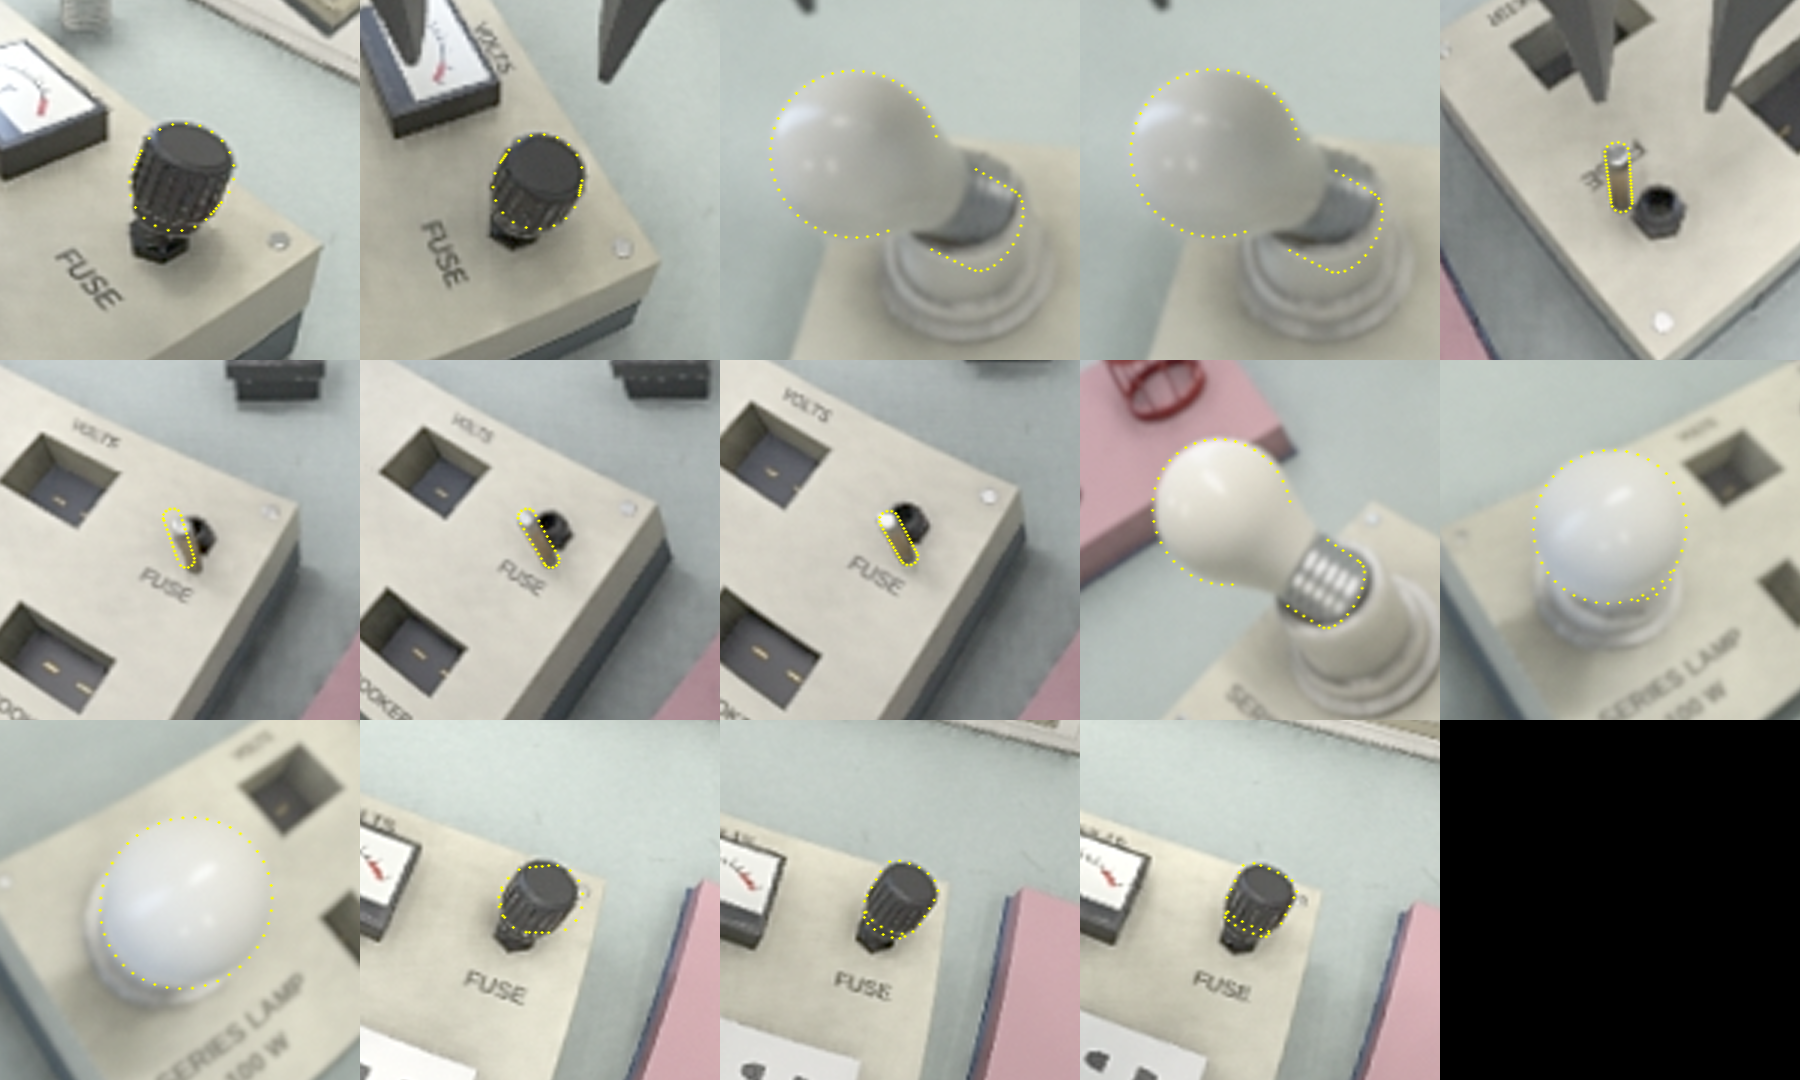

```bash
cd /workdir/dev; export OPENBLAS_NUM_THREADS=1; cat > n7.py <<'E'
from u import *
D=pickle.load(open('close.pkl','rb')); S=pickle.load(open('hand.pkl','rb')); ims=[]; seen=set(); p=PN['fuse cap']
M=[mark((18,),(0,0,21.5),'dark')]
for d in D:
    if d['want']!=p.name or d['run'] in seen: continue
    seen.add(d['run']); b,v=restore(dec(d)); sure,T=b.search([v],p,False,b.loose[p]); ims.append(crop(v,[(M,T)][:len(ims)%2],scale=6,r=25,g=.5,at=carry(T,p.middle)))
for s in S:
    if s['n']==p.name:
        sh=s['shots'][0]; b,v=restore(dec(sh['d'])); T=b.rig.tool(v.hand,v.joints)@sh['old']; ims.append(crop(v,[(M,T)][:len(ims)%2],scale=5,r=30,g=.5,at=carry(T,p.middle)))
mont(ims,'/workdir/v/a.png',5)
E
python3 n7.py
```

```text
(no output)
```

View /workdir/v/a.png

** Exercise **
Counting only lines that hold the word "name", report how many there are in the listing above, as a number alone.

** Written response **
2